Moshfegh told the Los Angeles Review of Books last year that she’s “interested in the way a character imagines his or her own reality, navigates it, gets it wrong, has a new idea, and rebuilds.”

“My life has a plot, certainly, but I live an internal life inside my head, and I think that’s probably true for most people,” she said during the interview. “A lot of life doesn’t go anywhere, and what’s interesting is what happens on the inside in that time.”

2. “The Traveling Feast: On the Road and at the Table with My Heroes” by Rick Bass (2018)

Billed as a “pilgrimage of gratitude and generosity,” Bass’ new memoir is a gastronomical ode to some of his favorite writers, Sedaris among them. Bass traveled around the world and made meals for them.

Bass “writes about nature like nobody else,” Sedaris said.

3. “The Final Tour: The Bootleg Series” by Miles Davis and John Coltrane (2018)

As The New Yorker recounts, the tension was thick in the air — and music — in this “Bootleg Series” of 1960s live recordings from the jazz greats.

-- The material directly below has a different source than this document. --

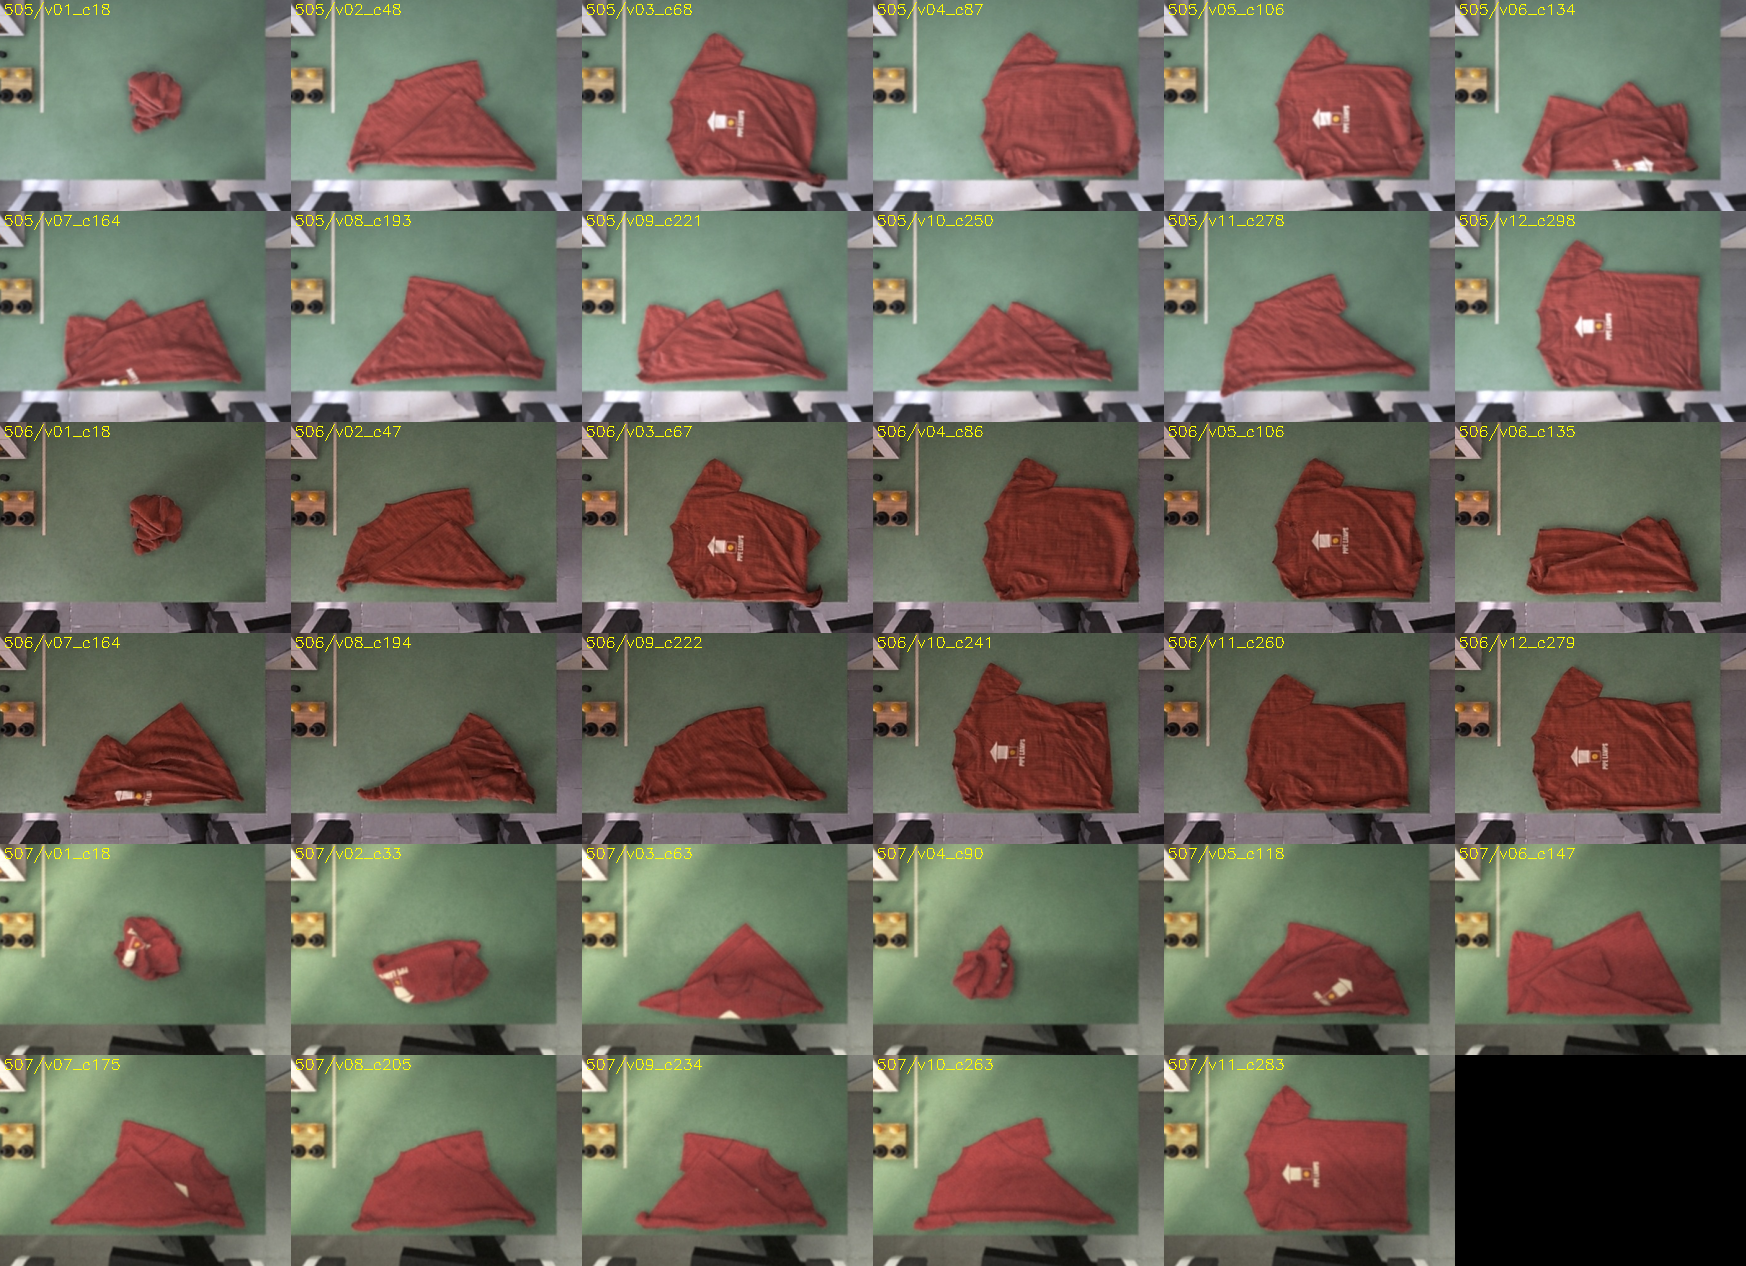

“I just listen to it over and over and over again. It just reminds you how scandalous they were. you know, that music when it was introduced, it just blew the tops of people’s heads off,” Sedaris said.

4. “Borgen” (2010)

With oodles of TV shows to choose from, Sedaris suggested that you check out a gripping Danish political drama, called “Borgen,” whose three-season run ended in 2013. (Critics, too, have sung the show’s praises.)

“It’s a fictional show about the first female prime minister of Denmark,” Sedaris said. “She has to build a coalition to pass a budget, and you’re just on the end of your seat.”